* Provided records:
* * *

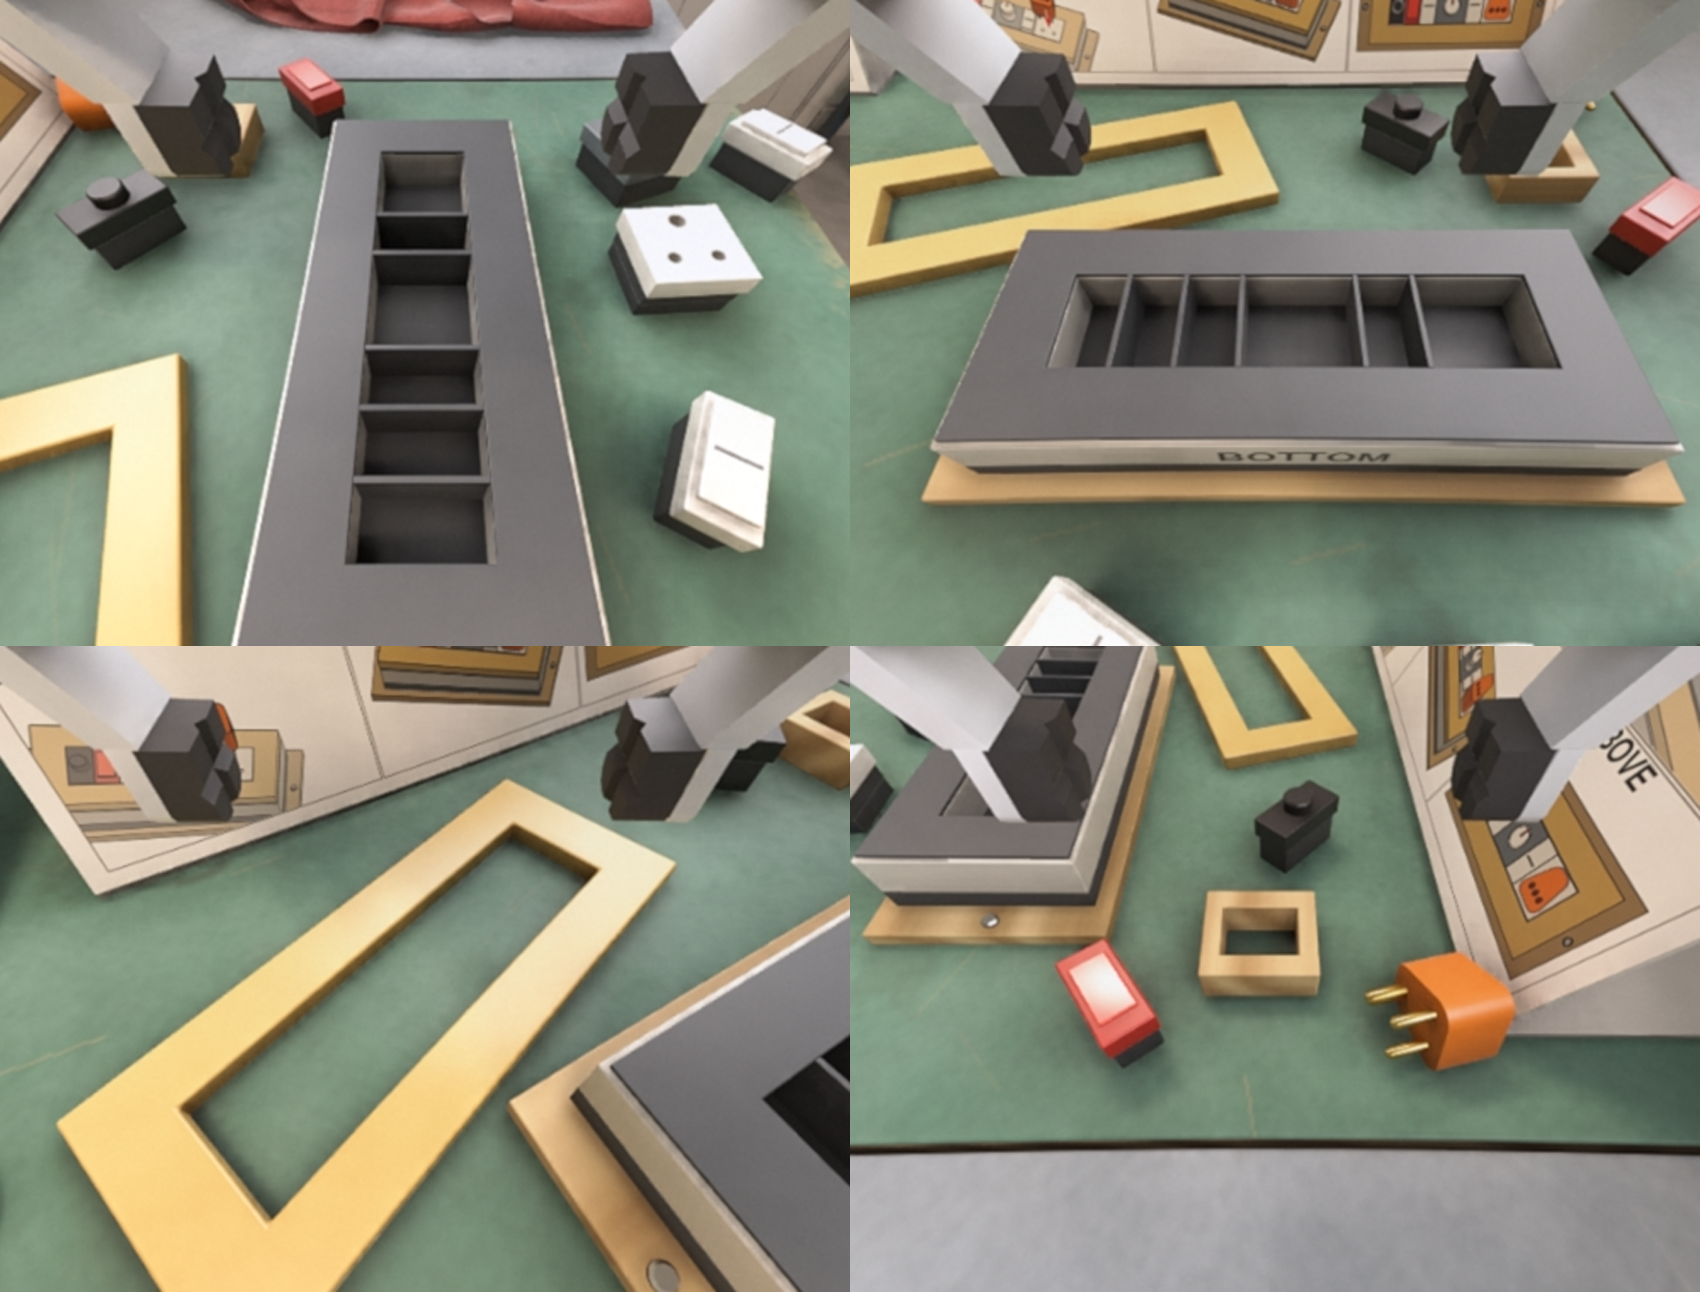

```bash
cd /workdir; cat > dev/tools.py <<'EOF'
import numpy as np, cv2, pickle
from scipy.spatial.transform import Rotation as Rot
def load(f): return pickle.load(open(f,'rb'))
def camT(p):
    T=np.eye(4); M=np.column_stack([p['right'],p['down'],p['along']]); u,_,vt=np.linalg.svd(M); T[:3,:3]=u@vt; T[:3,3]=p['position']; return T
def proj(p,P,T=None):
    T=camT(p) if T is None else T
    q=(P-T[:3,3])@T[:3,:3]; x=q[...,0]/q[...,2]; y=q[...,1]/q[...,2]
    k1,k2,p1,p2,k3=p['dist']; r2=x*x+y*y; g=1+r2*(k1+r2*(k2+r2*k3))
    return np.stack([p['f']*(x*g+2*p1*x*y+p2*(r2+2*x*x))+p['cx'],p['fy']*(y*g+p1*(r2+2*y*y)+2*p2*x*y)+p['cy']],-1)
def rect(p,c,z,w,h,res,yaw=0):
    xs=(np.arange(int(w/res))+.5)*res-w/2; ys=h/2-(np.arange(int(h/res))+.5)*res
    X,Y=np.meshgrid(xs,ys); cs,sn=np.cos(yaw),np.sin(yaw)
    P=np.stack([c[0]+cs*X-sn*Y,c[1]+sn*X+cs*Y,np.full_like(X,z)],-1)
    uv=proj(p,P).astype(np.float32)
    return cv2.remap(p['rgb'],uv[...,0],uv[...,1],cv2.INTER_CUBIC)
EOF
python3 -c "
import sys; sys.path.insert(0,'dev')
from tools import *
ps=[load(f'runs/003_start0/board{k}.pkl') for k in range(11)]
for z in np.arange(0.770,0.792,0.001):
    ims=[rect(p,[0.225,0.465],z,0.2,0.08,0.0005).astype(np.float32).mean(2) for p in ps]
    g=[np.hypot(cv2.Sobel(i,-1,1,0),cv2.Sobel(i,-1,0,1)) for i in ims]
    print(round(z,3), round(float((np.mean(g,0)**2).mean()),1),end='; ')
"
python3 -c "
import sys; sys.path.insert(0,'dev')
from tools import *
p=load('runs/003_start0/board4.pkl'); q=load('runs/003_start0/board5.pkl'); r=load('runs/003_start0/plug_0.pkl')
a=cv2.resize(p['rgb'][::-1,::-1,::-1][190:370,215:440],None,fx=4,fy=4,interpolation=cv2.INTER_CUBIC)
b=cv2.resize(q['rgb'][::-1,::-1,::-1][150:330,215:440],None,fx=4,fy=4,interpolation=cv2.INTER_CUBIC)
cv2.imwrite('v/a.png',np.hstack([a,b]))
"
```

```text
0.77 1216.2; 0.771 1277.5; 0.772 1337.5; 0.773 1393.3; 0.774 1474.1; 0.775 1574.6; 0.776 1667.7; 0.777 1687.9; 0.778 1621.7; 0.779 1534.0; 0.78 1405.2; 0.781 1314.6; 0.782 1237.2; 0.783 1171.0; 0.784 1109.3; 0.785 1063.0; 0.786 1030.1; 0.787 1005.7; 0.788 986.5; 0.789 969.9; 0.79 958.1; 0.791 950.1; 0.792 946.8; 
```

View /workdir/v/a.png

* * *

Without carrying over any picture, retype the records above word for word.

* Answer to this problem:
```bash
cd /workdir; cat > dev/tools.py <<'EOF'
import numpy as np, cv2, pickle
from scipy.spatial.transform import Rotation as Rot
def load(f): return pickle.load(open(f,'rb'))
def camT(p):
    T=np.eye(4); M=np.column_stack([p['right'],p['down'],p['along']]); u,_,vt=np.linalg.svd(M); T[:3,:3]=u@vt; T[:3,3]=p['position']; return T
def proj(p,P,T=None):
    T=camT(p) if T is None else T
    q=(P-T[:3,3])@T[:3,:3]; x=q[...,0]/q[...,2]; y=q[...,1]/q[...,2]
    k1,k2,p1,p2,k3=p['dist']; r2=x*x+y*y; g=1+r2*(k1+r2*(k2+r2*k3))
    return np.stack([p['f']*(x*g+2*p1*x*y+p2*(r2+2*x*x))+p['cx'],p['fy']*(y*g+p1*(r2+2*y*y)+2*p2*x*y)+p['cy']],-1)
def rect(p,c,z,w,h,res,yaw=0):
    xs=(np.arange(int(w/res))+.5)*res-w/2; ys=h/2-(np.arange(int(h/res))+.5)*res
    X,Y=np.meshgrid(xs,ys); cs,sn=np.cos(yaw),np.sin(yaw)
    P=np.stack([c[0]+cs*X-sn*Y,c[1]+sn*X+cs*Y,np.full_like(X,z)],-1)
    uv=proj(p,P).astype(np.float32)
    return cv2.remap(p['rgb'],uv[...,0],uv[...,1],cv2.INTER_CUBIC)
EOF
python3 -c "
import sys; sys.path.insert(0,'dev')
from tools import *
ps=[load(f'runs/003_start0/board{k}.pkl') for k in range(11)]
for z in np.arange(0.770,0.792,0.001):
    ims=[rect(p,[0.225,0.465],z,0.2,0.08,0.0005).astype(np.float32).mean(2) for p in ps]
    g=[np.hypot(cv2.Sobel(i,-1,1,0),cv2.Sobel(i,-1,0,1)) for i in ims]
    print(round(z,3), round(float((np.mean(g,0)**2).mean()),1),end='; ')
"
python3 -c "
import sys; sys.path.insert(0,'dev')
from tools import *
p=load('runs/003_start0/board4.pkl'); q=load('runs/003_start0/board5.pkl'); r=load('runs/003_start0/plug_0.pkl')
a=cv2.resize(p['rgb'][::-1,::-1,::-1][190:370,215:440],None,fx=4,fy=4,interpolation=cv2.INTER_CUBIC)
b=cv2.resize(q['rgb'][::-1,::-1,::-1][150:330,215:440],None,fx=4,fy=4,interpolation=cv2.INTER_CUBIC)
cv2.imwrite('v/a.png',np.hstack([a,b]))
"
```

```text
0.77 1216.2; 0.771 1277.5; 0.772 1337.5; 0.773 1393.3; 0.774 1474.1; 0.775 1574.6; 0.776 1667.7; 0.777 1687.9; 0.778 1621.7; 0.779 1534.0; 0.78 1405.2; 0.781 1314.6; 0.782 1237.2; 0.783 1171.0; 0.784 1109.3; 0.785 1063.0; 0.786 1030.1; 0.787 1005.7; 0.788 986.5; 0.789 969.9; 0.79 958.1; 0.791 950.1; 0.792 946.8; 
```

View /workdir/v/a.png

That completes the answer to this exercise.